致し方ないので、上司お持ち帰りしました
――今度こそ。絶対大丈夫。
童貞じゃない彼とだって幸せになれる。
そう。今お付き合いをしている彼氏・花田楓くんは童貞ではない。
25歳。私より3つ年下。経験人数10人(自称)
ルックスもそこそこ。私には申し分のない彼氏だ。
「楓くん。なにかあった? 元気ないね」
「う、うん。ちょっとね……」
二週間ぶりのデートは昼間のファミレスだった。
顔は俯き、明らかに元気がない。
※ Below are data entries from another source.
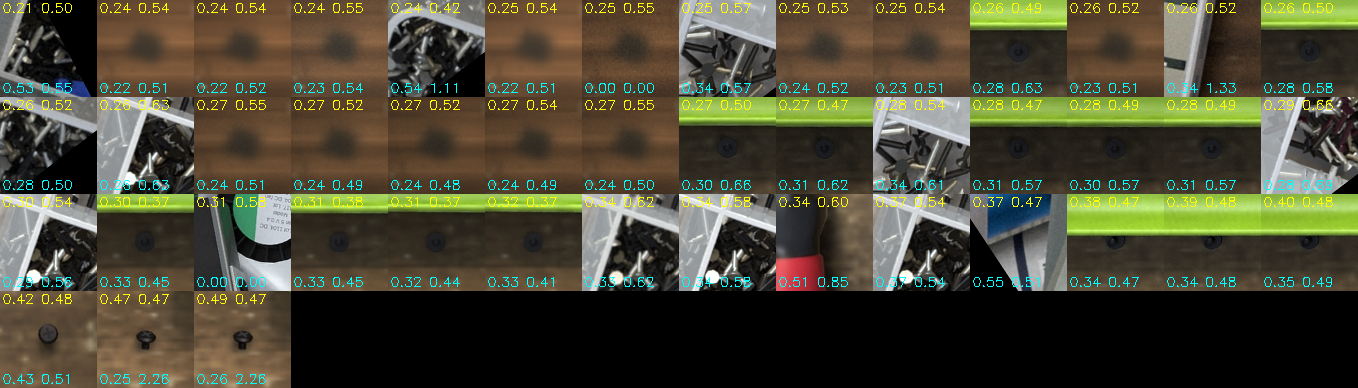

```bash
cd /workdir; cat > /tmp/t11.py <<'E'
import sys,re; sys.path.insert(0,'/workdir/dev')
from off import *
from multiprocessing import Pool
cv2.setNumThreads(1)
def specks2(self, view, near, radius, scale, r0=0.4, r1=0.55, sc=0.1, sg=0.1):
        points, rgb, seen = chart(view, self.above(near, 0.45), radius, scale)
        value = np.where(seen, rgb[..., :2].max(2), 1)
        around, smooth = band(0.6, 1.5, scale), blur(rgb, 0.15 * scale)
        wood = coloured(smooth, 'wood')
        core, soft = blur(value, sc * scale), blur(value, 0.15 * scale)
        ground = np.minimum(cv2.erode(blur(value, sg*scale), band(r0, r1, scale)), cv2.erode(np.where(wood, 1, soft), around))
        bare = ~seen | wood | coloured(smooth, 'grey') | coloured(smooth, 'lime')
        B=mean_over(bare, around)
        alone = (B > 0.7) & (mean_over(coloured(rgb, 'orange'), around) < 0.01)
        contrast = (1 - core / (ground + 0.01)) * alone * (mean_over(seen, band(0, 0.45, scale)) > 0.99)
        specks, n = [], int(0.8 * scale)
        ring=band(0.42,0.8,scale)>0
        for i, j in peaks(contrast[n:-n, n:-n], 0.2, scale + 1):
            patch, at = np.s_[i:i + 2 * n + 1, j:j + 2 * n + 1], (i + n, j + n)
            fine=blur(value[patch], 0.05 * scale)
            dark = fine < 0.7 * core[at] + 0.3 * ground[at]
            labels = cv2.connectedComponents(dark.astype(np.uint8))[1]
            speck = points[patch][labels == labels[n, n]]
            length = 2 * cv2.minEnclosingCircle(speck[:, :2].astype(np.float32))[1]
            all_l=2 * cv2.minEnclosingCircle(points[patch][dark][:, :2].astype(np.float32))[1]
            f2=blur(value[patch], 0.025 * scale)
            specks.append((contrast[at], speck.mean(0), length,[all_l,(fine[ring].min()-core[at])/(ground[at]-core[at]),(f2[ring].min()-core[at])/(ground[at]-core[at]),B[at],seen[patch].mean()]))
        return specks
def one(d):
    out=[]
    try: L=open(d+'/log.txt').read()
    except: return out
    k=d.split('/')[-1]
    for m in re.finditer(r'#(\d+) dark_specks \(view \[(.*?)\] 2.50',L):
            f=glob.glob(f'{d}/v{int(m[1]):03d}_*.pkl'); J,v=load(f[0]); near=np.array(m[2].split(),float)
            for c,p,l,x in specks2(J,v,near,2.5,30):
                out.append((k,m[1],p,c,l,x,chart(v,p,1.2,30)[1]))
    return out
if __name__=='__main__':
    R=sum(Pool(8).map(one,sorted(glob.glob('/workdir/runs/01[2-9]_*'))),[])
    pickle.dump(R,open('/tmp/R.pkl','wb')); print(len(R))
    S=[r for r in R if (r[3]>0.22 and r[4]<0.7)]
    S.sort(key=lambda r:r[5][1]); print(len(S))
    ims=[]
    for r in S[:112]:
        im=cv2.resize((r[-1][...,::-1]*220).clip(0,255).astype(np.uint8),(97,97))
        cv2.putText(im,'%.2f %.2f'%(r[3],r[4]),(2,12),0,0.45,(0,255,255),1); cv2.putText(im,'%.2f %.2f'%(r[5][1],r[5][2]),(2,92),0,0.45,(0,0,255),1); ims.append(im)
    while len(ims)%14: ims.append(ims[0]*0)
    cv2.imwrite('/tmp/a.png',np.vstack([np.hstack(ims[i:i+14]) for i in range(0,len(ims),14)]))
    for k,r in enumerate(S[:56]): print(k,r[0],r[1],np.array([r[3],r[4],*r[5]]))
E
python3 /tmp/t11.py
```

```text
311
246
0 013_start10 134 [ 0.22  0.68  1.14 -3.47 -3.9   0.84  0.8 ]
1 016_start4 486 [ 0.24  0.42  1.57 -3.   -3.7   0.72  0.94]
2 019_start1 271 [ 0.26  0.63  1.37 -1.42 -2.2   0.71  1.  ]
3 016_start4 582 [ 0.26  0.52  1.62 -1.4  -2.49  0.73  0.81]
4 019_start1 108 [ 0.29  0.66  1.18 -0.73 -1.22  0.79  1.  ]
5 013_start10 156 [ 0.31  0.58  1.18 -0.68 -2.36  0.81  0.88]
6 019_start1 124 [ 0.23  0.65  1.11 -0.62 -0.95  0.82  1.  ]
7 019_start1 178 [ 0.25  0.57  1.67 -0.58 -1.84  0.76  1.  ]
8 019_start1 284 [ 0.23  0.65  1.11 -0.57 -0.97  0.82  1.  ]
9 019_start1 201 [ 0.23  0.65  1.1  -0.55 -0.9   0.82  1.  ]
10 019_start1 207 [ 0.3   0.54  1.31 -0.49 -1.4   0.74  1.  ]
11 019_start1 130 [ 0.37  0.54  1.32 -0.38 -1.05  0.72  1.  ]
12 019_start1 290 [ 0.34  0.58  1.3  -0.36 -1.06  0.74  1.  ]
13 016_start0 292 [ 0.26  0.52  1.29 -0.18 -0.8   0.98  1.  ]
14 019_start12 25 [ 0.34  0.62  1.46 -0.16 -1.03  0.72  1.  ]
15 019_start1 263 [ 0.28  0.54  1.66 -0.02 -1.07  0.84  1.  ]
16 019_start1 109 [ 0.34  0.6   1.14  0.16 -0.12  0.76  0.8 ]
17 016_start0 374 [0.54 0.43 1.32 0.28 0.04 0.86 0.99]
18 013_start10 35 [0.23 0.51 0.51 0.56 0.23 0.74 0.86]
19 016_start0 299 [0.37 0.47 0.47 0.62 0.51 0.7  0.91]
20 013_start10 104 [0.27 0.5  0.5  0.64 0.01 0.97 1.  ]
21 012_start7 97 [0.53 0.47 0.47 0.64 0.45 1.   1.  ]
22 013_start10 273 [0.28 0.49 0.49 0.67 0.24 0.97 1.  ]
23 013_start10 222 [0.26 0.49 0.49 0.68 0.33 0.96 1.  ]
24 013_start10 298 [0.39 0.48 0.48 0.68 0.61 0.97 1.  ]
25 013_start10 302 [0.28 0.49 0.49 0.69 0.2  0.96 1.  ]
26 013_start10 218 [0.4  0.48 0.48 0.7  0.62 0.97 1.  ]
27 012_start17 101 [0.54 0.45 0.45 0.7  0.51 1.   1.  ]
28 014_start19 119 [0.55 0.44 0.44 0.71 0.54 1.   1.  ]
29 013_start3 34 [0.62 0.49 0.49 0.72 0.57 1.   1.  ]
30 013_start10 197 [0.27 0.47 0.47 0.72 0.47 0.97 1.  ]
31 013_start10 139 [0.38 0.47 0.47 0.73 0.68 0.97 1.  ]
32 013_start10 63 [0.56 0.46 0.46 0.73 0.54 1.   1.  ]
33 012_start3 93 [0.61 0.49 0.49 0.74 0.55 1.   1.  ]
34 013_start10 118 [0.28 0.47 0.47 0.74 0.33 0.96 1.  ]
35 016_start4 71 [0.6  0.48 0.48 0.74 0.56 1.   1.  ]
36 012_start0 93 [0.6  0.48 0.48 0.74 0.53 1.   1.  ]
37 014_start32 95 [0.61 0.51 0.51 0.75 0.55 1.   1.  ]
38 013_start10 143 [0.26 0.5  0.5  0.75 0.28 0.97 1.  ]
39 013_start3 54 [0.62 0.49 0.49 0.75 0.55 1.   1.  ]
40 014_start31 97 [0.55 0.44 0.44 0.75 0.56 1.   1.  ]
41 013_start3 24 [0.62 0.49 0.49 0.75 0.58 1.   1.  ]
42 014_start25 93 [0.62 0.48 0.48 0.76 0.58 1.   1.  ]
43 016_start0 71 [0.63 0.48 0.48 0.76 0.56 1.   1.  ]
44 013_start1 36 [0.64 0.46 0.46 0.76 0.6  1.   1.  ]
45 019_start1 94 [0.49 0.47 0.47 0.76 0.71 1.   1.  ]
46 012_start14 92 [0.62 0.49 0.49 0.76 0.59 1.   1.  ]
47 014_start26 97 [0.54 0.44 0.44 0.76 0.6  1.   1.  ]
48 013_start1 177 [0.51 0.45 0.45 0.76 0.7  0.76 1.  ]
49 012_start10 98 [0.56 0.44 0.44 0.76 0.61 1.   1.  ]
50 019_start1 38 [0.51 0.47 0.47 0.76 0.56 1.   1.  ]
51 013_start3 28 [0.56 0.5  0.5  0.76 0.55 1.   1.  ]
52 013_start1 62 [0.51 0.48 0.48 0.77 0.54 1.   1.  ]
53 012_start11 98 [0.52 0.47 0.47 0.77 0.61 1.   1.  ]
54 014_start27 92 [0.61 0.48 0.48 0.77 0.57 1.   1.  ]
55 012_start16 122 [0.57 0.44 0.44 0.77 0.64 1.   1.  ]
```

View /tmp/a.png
言葉数も少なく、聞いてほしいようなオーラがだだ洩れている。嫌な予感が背筋を走った。
「えっと……話なら聞くよ?」
「実は、母が重篤な病気で倒れて」
「……」
服の袖を目元に寄せて、流れてもいないのに涙を拭う仕草をしてみせた。
母が倒れた。それは大変だ。と、普通なら心配をするはずだ。
だけど、私の心は素直に心配するということが出来ない。なぜなら、過去に同じような台詞を吐かれ、お金を貸した途端、音信不通になったことがある。
そしてそれは、1度ではない。2度もある。
苦い経験のせいで、私の中の危険察知レーダーが反応してくるのだ。
いや、まてまて。簡単に人を疑うのはよくない。本当に楓くんの母が倒れてしまったのかもしれない。「だから、一緒にお見舞いにきてほしい。紹介したいんだ」
そうだ。このセリフが待っているのかもしれない。